We should strip starting and trailing Ns in sequences

[theosanderson]

https://pathoplexus.org/seq/PP_0011CQ4.2, the 2025 Ebola sequence, starts and ends with a short set of Ns, even in the unaligned sequence, because that's how it was submitted. In contrast, other Ebola sequences I examined (e.g. https://pathoplexus.org/seq/PP_000034P.4) have no starting or trailing Ns in the unaligned sequence (perhaps due to processing at INSDC? or perhaps not).

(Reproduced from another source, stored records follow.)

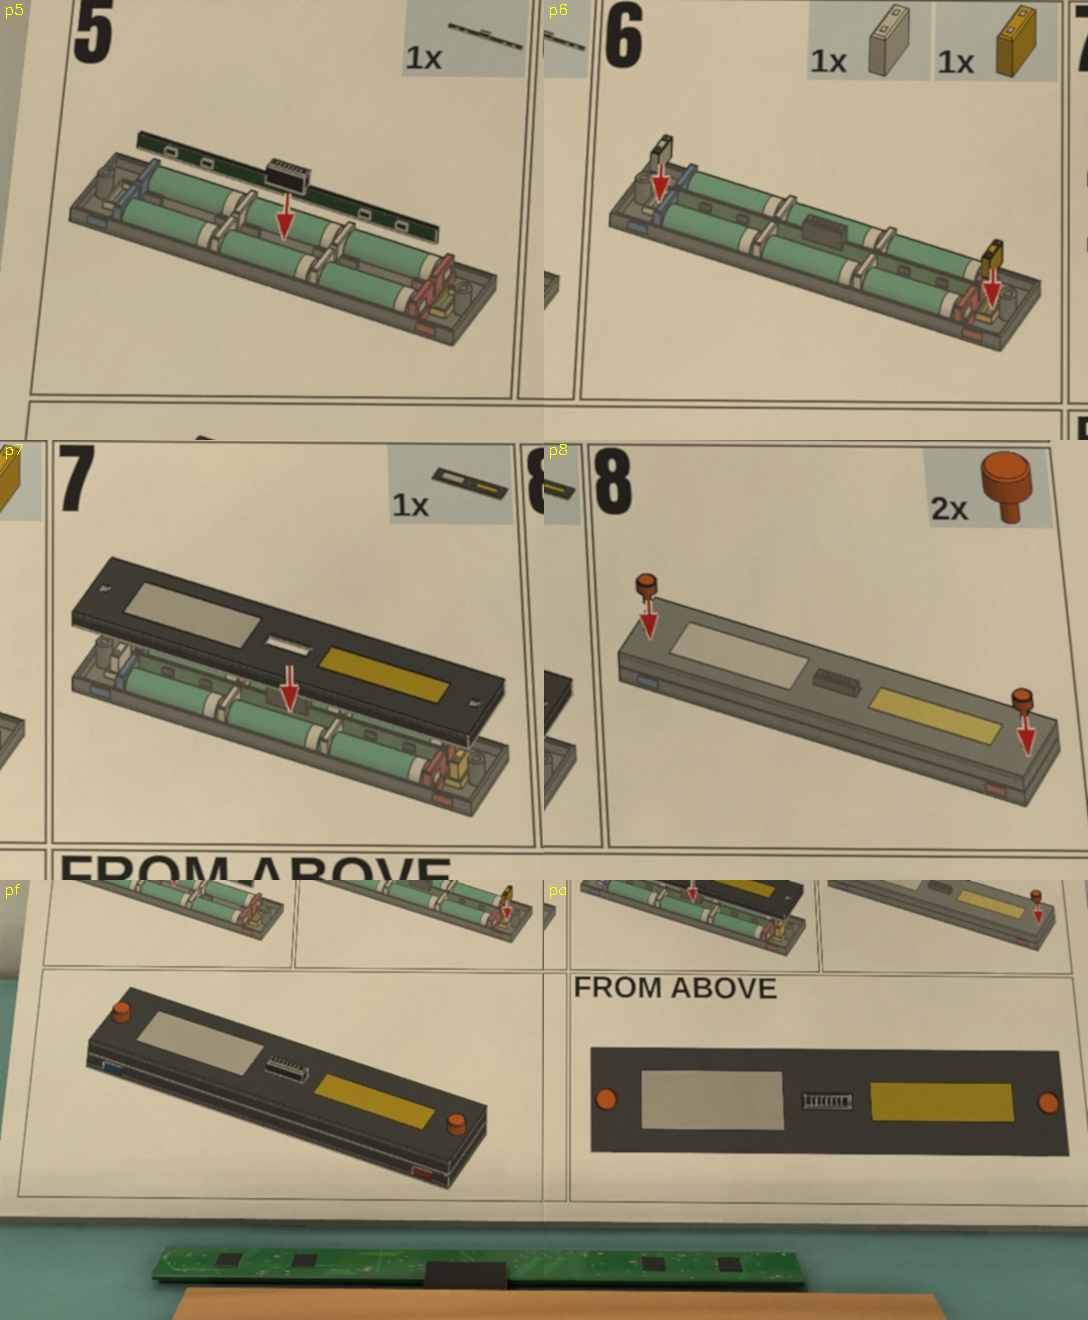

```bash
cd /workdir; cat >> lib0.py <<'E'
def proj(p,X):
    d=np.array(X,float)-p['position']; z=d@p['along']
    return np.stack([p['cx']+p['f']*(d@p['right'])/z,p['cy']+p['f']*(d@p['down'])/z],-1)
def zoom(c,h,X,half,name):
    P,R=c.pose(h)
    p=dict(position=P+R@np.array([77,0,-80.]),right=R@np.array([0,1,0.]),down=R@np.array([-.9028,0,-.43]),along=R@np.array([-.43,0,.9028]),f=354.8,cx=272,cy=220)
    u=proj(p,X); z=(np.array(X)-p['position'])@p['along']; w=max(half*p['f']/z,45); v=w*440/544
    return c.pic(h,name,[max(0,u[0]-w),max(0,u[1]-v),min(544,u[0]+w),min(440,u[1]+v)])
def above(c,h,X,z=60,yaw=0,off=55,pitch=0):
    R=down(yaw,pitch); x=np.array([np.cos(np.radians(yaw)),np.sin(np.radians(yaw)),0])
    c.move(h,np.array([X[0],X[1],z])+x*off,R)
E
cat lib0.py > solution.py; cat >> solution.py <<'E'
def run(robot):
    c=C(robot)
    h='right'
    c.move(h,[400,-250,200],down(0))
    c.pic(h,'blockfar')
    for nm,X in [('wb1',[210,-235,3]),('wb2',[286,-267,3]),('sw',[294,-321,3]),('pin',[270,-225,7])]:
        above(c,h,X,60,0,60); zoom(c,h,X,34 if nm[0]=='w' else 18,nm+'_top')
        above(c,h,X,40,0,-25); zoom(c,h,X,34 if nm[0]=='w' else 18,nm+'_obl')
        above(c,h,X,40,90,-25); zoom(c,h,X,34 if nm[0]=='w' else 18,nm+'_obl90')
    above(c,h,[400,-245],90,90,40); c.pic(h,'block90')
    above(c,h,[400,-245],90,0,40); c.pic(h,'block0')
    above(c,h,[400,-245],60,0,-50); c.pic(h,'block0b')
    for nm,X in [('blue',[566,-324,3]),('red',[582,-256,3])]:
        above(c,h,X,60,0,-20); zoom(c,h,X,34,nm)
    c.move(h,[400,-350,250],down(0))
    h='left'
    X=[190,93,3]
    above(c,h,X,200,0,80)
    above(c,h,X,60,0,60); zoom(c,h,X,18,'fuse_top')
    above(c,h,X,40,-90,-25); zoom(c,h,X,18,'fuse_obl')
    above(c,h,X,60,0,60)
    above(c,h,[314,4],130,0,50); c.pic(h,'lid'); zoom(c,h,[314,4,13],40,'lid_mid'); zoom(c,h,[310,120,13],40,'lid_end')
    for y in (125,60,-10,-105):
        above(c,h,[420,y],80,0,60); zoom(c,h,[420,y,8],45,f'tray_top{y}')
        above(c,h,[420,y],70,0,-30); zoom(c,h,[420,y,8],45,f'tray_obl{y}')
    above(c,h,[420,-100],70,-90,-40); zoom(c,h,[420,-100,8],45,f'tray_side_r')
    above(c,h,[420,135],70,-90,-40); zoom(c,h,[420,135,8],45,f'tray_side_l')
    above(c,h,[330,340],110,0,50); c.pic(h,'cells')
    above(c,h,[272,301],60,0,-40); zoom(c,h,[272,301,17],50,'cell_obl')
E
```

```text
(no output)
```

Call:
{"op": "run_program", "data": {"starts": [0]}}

This has two consequences:

• it creates an inconsistency between this sequence (and any like it) and other sequences where these Ns are trimmed that doesn't reflect any biological or technical difference
• it means that the "length" of this sequence doesn't reflect the real usable length (though in this case the two are pretty similar!) In an extreme case though, where only a short contiguous sequence was sequenced, and the rest of the genome filled in with Ns there could be a very misleading "genome length" in this case.

IMO we should trim Ns at the start and end of sequences early in the preprocessing pipeline.

[dpark01]

My own opinion is that it would make sense to auto-trim continuous stretches of leading and trailing N's, as they are informationless, and this would be more consistent with how all other genome repositories handle things.

NCBI Genbank actually will reject submissions where the first or last "line" of the fasta exceeds 40% N content (not sure how long a "line" is... especially the last line of a fasta, but that's just what table2asn does). I don't recommend doing that per se, but there's no reason not to chop off pure-Ns at the edges.